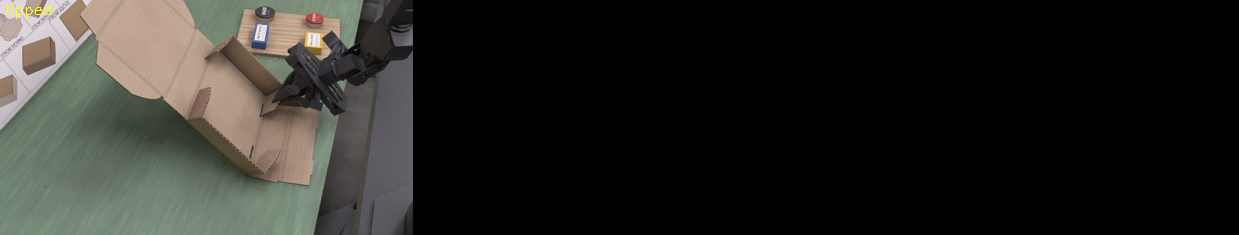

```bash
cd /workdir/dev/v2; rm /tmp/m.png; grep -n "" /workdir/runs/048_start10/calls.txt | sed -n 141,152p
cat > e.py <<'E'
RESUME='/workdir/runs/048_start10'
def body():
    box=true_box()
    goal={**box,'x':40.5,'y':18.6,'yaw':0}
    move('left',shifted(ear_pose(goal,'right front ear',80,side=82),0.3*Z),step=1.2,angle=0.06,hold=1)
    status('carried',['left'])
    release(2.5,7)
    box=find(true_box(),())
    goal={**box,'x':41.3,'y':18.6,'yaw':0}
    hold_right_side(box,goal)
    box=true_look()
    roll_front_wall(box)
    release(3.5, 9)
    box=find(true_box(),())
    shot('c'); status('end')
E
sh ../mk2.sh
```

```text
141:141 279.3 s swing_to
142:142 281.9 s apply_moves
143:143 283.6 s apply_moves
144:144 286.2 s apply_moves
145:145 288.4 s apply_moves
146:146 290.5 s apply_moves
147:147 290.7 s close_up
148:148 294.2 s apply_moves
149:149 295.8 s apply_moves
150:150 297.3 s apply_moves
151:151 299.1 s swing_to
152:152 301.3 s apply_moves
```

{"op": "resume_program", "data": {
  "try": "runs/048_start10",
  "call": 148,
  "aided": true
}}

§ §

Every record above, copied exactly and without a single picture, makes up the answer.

```bash
cd /workdir/dev/v2; rm /tmp/m.png; grep -n "" /workdir/runs/048_start10/calls.txt | sed -n 141,152p
cat > e.py <<'E'
RESUME='/workdir/runs/048_start10'
def body():
    box=true_box()
    goal={**box,'x':40.5,'y':18.6,'yaw':0}
    move('left',shifted(ear_pose(goal,'right front ear',80,side=82),0.3*Z),step=1.2,angle=0.06,hold=1)
    status('carried',['left'])
    release(2.5,7)
    box=find(true_box(),())
    goal={**box,'x':41.3,'y':18.6,'yaw':0}
    hold_right_side(box,goal)
    box=true_look()
    roll_front_wall(box)
    release(3.5, 9)
    box=find(true_box(),())
    shot('c'); status('end')
E
sh ../mk2.sh
```

```text
141:141 279.3 s swing_to
142:142 281.9 s apply_moves
143:143 283.6 s apply_moves
144:144 286.2 s apply_moves
145:145 288.4 s apply_moves
146:146 290.5 s apply_moves
147:147 290.7 s close_up
148:148 294.2 s apply_moves
149:149 295.8 s apply_moves
150:150 297.3 s apply_moves
151:151 299.1 s swing_to
152:152 301.3 s apply_moves
```

{"op": "resume_program", "data": {
  "try": "runs/048_start10",
  "call": 148,
  "aided": true
}}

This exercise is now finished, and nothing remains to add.